2026'ya girerken siyasetin ve ekonominin asıl sınavı

Türkiye uzun süredir ekonomik zorluklarla boğuşuyor. Çalışanlar ve emekliler, hak ettikleri artışları yıllardır alamadıkları için yalnızca alım güçleri değil, umutları da törpülenmiş durumda. Bu kesimlerin aynı zamanda iktidarın en istikrarlı seçmen grubunu oluşturduğu gerçeği düşünüldüğünde, 2024 yerel seçimlerinde verilen mesajın ne kadar güçlü olduğu açıkça görülmüştü..

Cumhurbaşkanı Erdoğan, bu tabloyu okuyarak aylardır "Birinci önceliğimiz ekonomi" vurgusunu yineliyor. Parti kurullarında yaptığı değerlendirmelerde de benzer bir uyarıyı sık sık dile getirdiği konuşuluyor: "Toplumla aramızdaki makas açılırsa, yaptığımız hiçbir şey başarıya ulaşmaz."

Bu sözlerin arka planında 2023'ten bu yana uygulanan sıkı para politikasının yarattığı baskı, geniş toplum kesimlerinin sessiz bekleyişi ve iktidarın bundan sonra atacağı adımların belirleyiciliği yatıyor.

2026 SÖZÜ: "REFAH YILI" BEKLENTİSİ

Cumhurbaşkanı'nın kabine toplantılarında bakanları uyardığı ve "Bu yıl Mehmet'i sıkıştırmayın. 2026 refah yılı olacak." dediği kulislerde sıkça dile getirilmişti.:

Bu cümlenin işaret ettiği isim, kuşkusuz ekonominin direksiyonundaki Hazine ve Maliye Bakanı Mehmet Şimşek'ti. Şimşek de yaptığı açıklamalarda 2026'ya özel bir sayfa açmış, ekonomide güvenin pekişeceği, fırsatların genişleyeceği ve refahın daha görünür olacağı bir dönemin başlayacağını söylemişti.

Dosdoğru söylemek gerekirse, 2026'ya gelindiğinde makro göstergelerdeki iyileşme görünür hâle geldi. Enflasyonda ivme aşağı yönlü, finansal istikrar açısından tablo geçen yıllara göre daha sakin. Ancak bütün bu rakamların ötesinde, ekonominin gerçek test alanı Cumhurbaşkanı'nın şu cümlesinde saklı:

"Asıl olan, 86 milyonun ne düşündüğü ne hissettiğidir."
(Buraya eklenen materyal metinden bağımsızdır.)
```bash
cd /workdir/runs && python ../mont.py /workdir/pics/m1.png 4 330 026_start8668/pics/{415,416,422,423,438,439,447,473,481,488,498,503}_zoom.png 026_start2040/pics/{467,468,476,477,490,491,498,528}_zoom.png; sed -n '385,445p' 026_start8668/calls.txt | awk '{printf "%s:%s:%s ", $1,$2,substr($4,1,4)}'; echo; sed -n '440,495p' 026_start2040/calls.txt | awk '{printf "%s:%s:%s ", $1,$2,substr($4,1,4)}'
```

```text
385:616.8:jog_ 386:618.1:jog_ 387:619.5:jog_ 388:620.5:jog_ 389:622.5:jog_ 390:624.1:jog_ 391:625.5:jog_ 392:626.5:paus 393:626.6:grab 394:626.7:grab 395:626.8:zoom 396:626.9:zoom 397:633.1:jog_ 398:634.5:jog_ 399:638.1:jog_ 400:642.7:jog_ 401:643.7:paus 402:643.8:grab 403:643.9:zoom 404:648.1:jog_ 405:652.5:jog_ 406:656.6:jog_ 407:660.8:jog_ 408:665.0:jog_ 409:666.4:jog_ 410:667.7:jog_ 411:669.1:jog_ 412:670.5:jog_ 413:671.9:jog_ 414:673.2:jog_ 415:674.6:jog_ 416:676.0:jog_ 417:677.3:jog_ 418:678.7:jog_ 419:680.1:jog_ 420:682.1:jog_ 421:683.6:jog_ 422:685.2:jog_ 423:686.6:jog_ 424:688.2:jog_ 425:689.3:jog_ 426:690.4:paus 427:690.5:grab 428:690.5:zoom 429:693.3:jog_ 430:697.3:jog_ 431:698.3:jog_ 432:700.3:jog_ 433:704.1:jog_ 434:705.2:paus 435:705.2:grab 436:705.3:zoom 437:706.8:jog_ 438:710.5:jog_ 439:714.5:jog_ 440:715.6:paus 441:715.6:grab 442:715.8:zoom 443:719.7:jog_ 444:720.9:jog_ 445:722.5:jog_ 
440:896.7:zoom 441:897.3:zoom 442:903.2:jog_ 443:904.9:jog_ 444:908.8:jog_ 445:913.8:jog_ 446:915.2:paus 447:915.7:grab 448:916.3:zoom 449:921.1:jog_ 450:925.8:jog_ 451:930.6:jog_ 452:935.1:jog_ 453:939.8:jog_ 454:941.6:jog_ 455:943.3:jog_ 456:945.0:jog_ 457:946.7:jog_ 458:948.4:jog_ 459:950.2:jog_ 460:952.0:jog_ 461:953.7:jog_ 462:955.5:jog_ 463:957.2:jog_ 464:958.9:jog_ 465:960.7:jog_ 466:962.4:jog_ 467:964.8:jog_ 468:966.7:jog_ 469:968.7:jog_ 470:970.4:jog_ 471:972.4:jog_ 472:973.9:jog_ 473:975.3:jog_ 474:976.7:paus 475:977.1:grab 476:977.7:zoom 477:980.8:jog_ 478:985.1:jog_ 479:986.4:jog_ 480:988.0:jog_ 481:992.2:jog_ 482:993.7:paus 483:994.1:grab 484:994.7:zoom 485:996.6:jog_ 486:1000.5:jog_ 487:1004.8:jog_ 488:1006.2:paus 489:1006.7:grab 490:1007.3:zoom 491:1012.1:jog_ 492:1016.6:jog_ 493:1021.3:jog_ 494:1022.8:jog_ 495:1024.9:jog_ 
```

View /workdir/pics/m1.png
Ekonomide düzelme yalnızca raporlarda okunmaz; insanlar ısınıp ısınmadıklarını, soğuyup soğumadıklarını cebinde hisseder.

DAR GELİRLİLERİN SESSİZ HESABI

AK Parti'nin 23 yıllık iktidarının temel taşlarından biri, dar gelirli kesimlerin yaşam standartlarını belirgin biçimde yükseltmiş olmasıydı. Ev ve araba sahibi olabilen, alım gücü artan milyonlar, iktidarla kurdukları bağın mimarıydı. Fakat son yıllarda yaşanan ekonomik türbülans, bu kesimlerin en çok sarsılan grup olmasına yol açtı.

Bugün gelinen noktada, dar gelirlilerin büyük bölümü 2026'nın gerçekten "refah yılı" olup olmayacağını yaşayarak görmek istiyor. Bu nedenle gözler, asgari ücrete, memur ve emekli maaşlarına yapılacak zamda. İnsanlar, yıllardır ertelenen telafinin nihayet gelmesini bekliyor.

SEYYANEN ZAM KRİZİ

Tam da bu beklentilerin yükseldiği bir dönemde, üst düzey kamu yöneticilerine 30 bin TL'lik seyyanen zam teklifi gündeme geldi. Komisyon aşamasında iktidar ve muhalefetin ortak desteğini alan teklif, kamuoyunda ciddi bir rahatsızlık yarattı. Halk kendi maaş artışına değil, küçük bir gruba tanınan ayrıcalığa tepki gösterdi.